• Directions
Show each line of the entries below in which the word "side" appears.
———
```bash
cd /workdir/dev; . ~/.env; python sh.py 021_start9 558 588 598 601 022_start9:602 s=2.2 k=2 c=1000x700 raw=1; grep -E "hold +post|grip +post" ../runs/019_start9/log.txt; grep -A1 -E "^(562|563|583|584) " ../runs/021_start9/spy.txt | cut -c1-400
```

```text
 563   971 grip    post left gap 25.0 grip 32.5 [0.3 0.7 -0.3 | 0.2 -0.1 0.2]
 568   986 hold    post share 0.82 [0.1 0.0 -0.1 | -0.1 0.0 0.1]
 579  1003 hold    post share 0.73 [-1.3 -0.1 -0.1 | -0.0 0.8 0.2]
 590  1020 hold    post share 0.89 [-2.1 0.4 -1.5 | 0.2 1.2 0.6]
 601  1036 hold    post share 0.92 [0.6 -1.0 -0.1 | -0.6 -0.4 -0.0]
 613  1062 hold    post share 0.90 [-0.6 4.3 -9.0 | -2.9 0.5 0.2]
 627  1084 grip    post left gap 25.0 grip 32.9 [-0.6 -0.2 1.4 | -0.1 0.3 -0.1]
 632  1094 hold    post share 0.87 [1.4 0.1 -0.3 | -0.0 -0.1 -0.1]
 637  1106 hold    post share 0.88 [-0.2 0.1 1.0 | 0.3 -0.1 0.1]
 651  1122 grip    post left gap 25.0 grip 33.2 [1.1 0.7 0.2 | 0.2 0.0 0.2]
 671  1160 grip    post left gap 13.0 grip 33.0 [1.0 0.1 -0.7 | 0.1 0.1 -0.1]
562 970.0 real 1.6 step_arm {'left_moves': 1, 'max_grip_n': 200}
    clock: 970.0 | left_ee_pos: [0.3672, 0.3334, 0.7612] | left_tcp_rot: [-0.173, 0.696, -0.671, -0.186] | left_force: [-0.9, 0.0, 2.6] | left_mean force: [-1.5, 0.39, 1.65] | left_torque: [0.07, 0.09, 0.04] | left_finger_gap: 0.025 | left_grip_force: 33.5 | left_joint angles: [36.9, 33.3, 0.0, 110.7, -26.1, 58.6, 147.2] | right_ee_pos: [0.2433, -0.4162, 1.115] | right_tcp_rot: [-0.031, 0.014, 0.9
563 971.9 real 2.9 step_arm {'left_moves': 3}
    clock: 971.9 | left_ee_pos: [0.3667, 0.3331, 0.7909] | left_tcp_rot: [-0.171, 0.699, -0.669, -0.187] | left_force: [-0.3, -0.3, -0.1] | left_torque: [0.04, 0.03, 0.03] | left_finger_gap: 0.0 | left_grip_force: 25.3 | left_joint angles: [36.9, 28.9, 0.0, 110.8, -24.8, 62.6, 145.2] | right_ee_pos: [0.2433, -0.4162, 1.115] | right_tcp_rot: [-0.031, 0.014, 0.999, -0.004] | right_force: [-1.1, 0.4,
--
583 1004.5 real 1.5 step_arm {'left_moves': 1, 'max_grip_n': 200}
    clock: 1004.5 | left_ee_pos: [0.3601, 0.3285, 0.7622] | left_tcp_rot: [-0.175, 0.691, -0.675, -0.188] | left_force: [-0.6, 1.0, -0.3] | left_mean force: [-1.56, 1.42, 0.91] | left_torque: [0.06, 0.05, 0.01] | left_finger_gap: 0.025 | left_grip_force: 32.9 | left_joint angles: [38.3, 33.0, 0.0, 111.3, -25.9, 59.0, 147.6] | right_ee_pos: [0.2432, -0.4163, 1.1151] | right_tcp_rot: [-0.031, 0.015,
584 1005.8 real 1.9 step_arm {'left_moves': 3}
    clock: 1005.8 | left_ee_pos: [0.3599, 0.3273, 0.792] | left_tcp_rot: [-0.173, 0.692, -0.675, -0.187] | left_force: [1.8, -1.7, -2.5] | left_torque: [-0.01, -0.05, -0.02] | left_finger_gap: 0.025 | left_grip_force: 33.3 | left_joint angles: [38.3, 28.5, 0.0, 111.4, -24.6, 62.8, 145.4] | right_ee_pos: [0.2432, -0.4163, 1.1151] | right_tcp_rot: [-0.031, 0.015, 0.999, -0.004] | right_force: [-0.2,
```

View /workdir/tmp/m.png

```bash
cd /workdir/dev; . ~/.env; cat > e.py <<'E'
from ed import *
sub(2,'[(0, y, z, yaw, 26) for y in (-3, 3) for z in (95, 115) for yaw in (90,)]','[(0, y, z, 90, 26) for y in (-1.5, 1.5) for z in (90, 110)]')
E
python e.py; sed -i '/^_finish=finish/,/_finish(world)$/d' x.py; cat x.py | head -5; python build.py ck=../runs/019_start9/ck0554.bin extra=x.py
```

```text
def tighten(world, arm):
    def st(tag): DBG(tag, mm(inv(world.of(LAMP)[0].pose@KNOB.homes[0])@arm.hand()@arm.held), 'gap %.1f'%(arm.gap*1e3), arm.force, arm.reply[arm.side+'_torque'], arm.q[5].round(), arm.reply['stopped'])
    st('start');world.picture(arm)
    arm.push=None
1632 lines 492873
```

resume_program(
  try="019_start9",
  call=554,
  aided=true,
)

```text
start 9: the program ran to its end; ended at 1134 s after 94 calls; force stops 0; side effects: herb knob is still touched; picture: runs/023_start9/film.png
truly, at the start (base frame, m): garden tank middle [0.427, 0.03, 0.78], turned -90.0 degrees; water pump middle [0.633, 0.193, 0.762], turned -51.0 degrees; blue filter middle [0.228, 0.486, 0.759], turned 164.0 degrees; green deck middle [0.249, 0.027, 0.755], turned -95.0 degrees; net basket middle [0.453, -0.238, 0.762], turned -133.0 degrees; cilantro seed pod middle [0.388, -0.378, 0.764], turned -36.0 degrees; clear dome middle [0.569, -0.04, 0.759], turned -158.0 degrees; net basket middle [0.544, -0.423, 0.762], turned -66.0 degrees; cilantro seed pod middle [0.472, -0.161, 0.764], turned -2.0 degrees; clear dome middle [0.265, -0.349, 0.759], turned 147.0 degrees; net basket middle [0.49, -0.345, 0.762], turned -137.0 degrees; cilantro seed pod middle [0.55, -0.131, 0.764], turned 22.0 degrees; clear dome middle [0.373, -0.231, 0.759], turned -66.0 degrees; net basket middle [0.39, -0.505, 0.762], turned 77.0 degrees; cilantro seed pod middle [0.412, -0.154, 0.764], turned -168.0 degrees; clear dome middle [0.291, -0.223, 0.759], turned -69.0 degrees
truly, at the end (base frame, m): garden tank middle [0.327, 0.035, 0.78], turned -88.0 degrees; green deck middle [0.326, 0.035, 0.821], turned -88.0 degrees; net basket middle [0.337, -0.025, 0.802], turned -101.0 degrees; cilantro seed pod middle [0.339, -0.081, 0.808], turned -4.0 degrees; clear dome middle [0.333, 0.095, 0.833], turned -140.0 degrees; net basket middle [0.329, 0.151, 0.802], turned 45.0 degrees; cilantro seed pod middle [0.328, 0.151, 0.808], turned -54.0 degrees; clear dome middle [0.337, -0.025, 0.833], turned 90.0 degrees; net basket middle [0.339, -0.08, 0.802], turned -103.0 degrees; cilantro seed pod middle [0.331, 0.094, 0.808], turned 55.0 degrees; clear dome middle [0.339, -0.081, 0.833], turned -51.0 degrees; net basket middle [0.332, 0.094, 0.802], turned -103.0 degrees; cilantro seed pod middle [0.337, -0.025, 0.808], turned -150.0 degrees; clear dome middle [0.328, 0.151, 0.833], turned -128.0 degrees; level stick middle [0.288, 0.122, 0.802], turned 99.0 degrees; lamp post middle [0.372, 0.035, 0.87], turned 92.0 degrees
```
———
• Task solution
    def st(tag): DBG(tag, mm(inv(world.of(LAMP)[0].pose@KNOB.homes[0])@arm.hand()@arm.held), 'gap %.1f'%(arm.gap*1e3), arm.force, arm.reply[arm.side+'_torque'], arm.q[5].round(), arm.reply['stopped'])
start 9: the program ran to its end; ended at 1134 s after 94 calls; force stops 0; side effects: herb knob is still touched; picture: runs/023_start9/film.png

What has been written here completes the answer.